If things feel far too fast for you, too, we invite you to join us. It also means celebrating Christmas for its full Twelve Days beginning only after Christmas Day itself has passed. This is not for everyone, for it will put you in a place decidedly outside the dominant commercial Christmas culture. But it will bring you, I think, as it brings us, a Christmas season (and an Advent season, too) that feels calmer, less rushed, more peaceful, and if Christmas is about peace on earth, goodwill toward all… then maybe this––tapping into the ancient traditions of the holiday––is where it begins.

I don’t often encourage you to buy things, but the Convivio Book of Days Catalog places a big focus on Advent. We sell the traditional glittery German Advent calendars I remember from my childhood, and we sell daily Advent candles that are made by hand in England. We’re also running a special this year on the traditional purple and rose candles for Advent, and the metal ring to burn them in. The link above will take you to our homepage, where you can shop Advent and Christmas and all of our lines. Oh hey! Spend $50 or more and we’ll pay the shipping on domestic orders (there’s a flat shipping fee of $8.50 if you spend less than $50). We ship US Priority Mail, so you should have your order in plenty of time for the start of Advent if you order in the next couple of days. If you’re ordering for a destination outside the US, you’ll be charged a $30 shipping charge, but we’ll calculate your actual shipping charge and we won’t charge your card until we contact you with that information to let you know what it will be (N.B.: usually it’s considerably less).

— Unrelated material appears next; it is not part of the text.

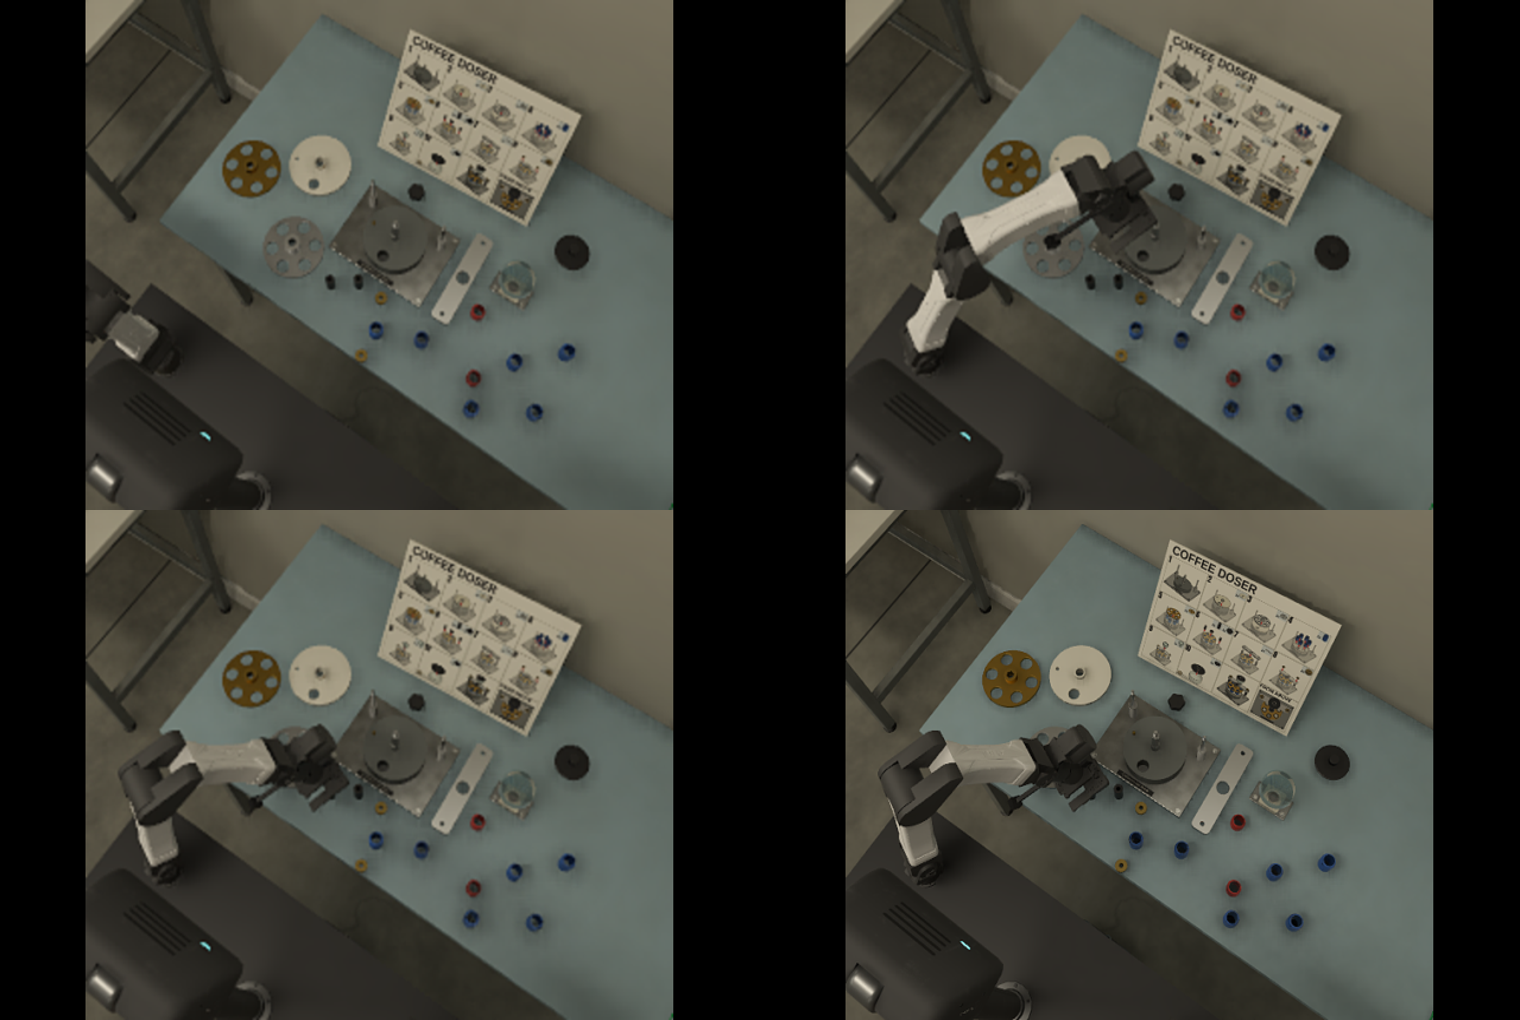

I’ll leave you with one last thing today, a musical gift. I talk a lot about Jane Siberry and her indirect influence on my writing, my creative endeavors, even my approach to work and my daily life. My introduction to her was on MTV’s “120 Minutes,” late on a Sunday night in 1987, with the video for a song called “Ingrid and the Footman.” I bought the record. The song that really sealed the deal for me, though, in terms of Ms. Siberry’s genius, was at the end of the record: a song that ran over 11 minutes long called “The Bird in the Gravel.” I think of this song every late autumn, just about this time. Jane made a short film for the song back then, one of her first adventures into the medium. A song that’s 11 minutes long forces you to take it slow. Between that, and the barren trees, and the quality of the sunlight… well, I don’t know if Jane Siberry made this film in late November, but it feels like it to me. If you have 11 minutes to spare, and I hope you do, “The Bird in the Gravel” is my gift, through Jane, to you today.

Wishing you peace.
John

 

Today’s image is a still from “The Bird in the Gravel” by Jane Siberry, 1987.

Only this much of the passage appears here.